Le bouclier israélien pour les Druzes en Syrie et le bouleversement régional que personne n’attendait
Au lendemain de bouleversements majeurs au cœur du Moyen-Orient, Israël opère un virage stratégique inattendu en proposant sa protection aux Druzes syriens. Jadis impensable, cette initiative traduit l’évolution des alliances et la transformation des équilibres régionaux. Alors que l’État hébreu n’avait jamais envisagé de s’impliquer dans la défense d’une minorité perçue comme traditionnellement liée aux régimes syriens, la réalité d’un Moyen-Orient en mutation oblige désormais Tel Aviv à repenser ses priorités sécuritaires et diplomatiques.
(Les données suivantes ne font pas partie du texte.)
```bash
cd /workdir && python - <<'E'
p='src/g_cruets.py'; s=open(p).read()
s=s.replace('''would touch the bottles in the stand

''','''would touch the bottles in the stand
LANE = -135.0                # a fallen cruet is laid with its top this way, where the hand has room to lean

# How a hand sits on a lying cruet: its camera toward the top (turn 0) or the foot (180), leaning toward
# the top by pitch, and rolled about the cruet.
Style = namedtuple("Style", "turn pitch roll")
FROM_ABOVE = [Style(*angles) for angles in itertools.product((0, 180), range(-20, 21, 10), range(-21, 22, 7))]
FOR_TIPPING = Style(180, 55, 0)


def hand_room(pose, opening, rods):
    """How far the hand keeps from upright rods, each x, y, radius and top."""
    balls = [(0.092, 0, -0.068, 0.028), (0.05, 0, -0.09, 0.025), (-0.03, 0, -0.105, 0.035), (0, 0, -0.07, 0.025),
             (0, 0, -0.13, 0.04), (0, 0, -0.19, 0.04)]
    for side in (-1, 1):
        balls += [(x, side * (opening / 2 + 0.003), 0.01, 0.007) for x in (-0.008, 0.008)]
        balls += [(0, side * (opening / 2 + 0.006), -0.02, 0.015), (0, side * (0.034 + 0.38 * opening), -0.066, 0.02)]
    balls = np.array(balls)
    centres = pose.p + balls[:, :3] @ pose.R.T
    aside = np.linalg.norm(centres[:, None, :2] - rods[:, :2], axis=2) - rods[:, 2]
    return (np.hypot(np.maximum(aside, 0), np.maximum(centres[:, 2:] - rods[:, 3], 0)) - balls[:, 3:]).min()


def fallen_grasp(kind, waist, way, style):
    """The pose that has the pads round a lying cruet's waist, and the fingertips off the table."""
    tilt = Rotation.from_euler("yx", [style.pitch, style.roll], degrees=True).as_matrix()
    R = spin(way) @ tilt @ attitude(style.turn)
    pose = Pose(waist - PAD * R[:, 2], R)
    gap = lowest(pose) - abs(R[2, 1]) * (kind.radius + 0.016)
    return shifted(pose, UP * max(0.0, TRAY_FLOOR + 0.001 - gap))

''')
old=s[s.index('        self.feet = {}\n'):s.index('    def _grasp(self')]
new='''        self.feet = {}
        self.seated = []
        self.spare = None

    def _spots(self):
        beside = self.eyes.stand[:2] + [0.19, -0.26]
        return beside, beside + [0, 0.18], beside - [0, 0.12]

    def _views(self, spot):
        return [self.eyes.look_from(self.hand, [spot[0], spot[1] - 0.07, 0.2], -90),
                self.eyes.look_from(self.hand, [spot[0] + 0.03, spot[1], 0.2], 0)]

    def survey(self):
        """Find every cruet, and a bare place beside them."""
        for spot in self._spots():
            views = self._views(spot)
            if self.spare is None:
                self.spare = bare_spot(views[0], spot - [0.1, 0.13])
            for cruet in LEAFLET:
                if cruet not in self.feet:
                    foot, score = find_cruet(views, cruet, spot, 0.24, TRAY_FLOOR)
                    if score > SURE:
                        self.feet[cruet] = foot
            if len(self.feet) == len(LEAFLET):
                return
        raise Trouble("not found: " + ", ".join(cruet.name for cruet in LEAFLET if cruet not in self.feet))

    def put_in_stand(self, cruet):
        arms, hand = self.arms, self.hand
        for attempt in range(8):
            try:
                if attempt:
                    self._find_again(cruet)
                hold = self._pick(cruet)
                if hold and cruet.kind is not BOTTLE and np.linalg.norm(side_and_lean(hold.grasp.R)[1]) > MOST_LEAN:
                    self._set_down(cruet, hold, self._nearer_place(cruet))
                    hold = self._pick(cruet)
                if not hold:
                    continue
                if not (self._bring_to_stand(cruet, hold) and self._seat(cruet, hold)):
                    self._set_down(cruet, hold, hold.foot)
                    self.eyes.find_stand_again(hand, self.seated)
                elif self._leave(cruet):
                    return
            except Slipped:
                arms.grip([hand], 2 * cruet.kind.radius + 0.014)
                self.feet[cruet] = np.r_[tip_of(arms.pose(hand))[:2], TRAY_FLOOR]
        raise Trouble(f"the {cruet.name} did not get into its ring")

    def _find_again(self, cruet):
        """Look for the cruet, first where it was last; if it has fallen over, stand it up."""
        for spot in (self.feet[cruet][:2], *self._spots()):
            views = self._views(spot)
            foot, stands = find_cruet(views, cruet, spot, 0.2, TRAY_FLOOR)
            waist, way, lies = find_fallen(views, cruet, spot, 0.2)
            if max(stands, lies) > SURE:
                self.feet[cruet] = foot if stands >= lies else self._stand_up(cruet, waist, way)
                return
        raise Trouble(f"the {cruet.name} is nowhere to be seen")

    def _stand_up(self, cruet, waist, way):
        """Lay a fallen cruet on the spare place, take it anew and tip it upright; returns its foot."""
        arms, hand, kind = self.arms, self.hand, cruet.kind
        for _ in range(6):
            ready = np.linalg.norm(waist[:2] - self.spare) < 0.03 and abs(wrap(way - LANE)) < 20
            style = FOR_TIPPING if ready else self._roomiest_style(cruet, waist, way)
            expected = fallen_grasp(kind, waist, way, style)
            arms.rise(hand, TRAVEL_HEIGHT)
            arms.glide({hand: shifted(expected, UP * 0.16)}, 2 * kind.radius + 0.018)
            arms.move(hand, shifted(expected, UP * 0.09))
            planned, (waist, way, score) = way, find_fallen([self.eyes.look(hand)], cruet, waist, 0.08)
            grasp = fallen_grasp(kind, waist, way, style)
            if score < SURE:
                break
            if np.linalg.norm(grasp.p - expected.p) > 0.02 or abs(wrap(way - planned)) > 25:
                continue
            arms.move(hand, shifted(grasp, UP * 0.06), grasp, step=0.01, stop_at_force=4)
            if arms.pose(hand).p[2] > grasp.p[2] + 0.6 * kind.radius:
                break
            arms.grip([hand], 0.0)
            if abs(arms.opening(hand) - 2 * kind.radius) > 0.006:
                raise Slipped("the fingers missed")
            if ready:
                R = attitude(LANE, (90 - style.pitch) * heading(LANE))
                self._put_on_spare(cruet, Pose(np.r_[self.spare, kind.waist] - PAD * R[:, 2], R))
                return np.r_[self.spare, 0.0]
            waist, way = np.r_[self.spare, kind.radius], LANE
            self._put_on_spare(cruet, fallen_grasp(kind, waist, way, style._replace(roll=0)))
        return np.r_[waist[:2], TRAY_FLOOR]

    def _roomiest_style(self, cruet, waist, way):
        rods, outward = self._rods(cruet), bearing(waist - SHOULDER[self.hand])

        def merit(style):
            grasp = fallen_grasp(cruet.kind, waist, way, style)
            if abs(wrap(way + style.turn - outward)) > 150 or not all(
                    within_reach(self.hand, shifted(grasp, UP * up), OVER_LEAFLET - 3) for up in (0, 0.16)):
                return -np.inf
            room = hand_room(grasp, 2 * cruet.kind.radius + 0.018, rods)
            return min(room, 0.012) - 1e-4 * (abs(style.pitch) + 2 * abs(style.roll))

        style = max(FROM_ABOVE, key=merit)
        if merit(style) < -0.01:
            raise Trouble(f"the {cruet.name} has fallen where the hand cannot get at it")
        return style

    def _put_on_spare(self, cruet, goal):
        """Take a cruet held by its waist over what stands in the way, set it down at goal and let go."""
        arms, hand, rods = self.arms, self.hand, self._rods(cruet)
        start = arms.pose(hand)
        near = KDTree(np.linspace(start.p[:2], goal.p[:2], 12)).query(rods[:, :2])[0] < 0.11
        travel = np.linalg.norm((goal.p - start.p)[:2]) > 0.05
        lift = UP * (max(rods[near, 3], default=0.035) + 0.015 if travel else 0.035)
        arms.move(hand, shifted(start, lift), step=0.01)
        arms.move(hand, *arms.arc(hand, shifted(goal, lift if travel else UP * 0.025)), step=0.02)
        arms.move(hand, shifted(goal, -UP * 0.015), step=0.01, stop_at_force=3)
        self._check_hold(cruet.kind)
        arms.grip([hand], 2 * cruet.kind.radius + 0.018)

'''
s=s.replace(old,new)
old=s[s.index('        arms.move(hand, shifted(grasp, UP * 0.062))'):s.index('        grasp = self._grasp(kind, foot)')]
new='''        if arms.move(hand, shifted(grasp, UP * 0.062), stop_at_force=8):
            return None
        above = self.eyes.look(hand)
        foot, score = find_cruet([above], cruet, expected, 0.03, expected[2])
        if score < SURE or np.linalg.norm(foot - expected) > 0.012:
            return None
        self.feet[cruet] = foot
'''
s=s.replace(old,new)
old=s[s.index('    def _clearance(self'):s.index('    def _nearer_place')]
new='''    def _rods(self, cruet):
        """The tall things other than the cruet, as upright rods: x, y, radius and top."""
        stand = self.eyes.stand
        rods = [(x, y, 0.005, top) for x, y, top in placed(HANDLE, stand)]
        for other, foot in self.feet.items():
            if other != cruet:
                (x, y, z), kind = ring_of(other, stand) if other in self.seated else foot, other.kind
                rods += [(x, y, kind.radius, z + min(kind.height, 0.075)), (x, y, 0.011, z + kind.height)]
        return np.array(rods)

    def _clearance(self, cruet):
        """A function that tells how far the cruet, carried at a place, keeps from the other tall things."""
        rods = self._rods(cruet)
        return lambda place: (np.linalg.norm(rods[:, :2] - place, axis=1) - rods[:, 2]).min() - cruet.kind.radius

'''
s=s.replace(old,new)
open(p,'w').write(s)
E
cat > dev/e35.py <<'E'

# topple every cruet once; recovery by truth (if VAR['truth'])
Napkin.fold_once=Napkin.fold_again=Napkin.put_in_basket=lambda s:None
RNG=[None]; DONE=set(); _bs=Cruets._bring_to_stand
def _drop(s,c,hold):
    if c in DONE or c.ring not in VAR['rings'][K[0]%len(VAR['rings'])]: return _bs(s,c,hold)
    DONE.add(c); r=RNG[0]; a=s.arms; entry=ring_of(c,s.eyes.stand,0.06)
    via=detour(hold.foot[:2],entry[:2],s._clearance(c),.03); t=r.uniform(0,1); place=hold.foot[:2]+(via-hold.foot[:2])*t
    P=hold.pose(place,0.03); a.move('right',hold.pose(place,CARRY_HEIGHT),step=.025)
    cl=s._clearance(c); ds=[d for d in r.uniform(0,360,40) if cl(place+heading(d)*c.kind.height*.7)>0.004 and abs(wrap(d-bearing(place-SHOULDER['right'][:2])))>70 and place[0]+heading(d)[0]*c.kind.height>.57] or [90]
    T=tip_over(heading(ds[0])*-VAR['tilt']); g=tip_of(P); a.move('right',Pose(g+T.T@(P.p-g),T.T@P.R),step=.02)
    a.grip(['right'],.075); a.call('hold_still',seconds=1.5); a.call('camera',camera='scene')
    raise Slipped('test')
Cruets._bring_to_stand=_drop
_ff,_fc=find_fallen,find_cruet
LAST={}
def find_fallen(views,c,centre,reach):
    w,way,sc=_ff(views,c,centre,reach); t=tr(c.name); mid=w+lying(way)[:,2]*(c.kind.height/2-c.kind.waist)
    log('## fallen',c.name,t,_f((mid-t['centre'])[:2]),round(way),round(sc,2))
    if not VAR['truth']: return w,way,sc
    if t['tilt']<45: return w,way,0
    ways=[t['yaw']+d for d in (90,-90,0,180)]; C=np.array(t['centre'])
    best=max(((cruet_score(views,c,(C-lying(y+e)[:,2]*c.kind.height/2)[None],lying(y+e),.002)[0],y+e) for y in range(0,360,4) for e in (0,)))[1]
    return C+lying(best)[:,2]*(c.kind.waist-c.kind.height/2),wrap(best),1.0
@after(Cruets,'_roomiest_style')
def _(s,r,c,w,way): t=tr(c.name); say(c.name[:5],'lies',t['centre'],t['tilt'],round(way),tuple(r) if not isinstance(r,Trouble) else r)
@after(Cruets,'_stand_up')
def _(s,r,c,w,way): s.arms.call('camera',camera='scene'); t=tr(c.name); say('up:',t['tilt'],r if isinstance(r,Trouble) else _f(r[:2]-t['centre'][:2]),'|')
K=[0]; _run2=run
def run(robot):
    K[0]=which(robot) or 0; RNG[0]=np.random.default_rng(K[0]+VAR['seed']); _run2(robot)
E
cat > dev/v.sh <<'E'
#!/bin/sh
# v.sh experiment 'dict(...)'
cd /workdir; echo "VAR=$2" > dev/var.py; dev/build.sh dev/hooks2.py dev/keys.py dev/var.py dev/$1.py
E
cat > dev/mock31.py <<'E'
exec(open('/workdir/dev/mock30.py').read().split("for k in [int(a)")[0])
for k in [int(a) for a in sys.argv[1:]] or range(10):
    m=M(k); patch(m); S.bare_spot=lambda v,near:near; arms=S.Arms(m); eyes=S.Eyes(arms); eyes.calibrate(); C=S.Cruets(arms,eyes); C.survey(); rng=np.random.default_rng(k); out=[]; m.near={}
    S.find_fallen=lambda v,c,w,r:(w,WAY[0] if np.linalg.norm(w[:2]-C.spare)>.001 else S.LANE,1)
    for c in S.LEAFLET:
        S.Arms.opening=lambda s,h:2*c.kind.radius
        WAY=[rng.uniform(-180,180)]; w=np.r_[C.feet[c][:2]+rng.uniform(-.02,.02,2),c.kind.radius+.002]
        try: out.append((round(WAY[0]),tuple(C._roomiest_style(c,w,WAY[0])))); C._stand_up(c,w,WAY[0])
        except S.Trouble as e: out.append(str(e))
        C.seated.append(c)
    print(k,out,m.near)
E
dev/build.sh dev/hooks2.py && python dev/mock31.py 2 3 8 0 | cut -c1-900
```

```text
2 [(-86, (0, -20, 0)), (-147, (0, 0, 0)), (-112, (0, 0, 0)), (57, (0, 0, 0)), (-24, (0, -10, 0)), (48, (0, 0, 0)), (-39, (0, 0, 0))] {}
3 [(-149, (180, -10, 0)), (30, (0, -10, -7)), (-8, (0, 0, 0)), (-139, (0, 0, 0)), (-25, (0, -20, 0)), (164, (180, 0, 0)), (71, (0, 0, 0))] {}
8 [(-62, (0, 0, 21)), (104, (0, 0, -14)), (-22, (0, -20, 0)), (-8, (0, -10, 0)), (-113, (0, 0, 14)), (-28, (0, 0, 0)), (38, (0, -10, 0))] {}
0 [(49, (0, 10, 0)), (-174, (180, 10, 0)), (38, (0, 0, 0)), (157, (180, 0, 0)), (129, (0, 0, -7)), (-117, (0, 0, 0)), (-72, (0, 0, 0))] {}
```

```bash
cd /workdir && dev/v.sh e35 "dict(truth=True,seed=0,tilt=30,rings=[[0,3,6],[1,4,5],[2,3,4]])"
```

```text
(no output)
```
Il y a encore peu, la chute du régime d’Assad faisait partie intégrante d’un paysage régional qui ne laissait guère de place à l’intégration des Druzes syriens sous l’égide israélienne. Toutefois, les événements récents – notamment les déclarations véhémentes du Premier ministre Benjamin Netanyahou après le massacre du 7 octobre – ont précipité un changement de cap. Dans un discours adressé aux jeunes officiers de Tsahal, Netanyahou proclamait : « Nous allons changer le visage du Moyen-Orient ». Ce message fort s’est rapidement concrétisé par des mesures concrètes visant à isoler les forces armées du nouveau régime syrien.
Netanyahou a ainsi affirmé qu’Israël n’autoriserait pas l’entrée de l’armée syrienne dans la zone située au sud de Damas. Il a exigé, de surcroît, la démilitarisation totale des provinces de Quneitra, Daraa et Suwayda, tout en précisant que toute menace envers la communauté druze dans le sud de la Syrie serait impitoyablement réprimée. Par cette déclaration, Israël envoie un signal clair aux dirigeants de Damas : la sécurité des Druzes – minorité aux attaches historiques et familiales avec Israël – ne saurait être compromise.
Les raisons d’un engagement inédit
Plusieurs facteurs expliquent ce virage stratégique. D’une part, la communauté druze en Israël, reconnue pour son engagement et ses sacrifices dans l’armée, entretient des liens étroits avec ses homologues du côté syrien. Nombreux sont ceux qui ont des proches de l’autre côté de la frontière et qui, face aux incertitudes grandissantes et aux violences perpétrées durant la guerre civile syrienne, réclament une protection renforcée. Les Druzes de la région du Golan, par exemple, ont progressivement vu leur identité se rapprocher de celle d’Israël, comme en témoigne l’acquisition récente de la citoyenneté par environ un cinquième des 27 000 Druzes de cette zone.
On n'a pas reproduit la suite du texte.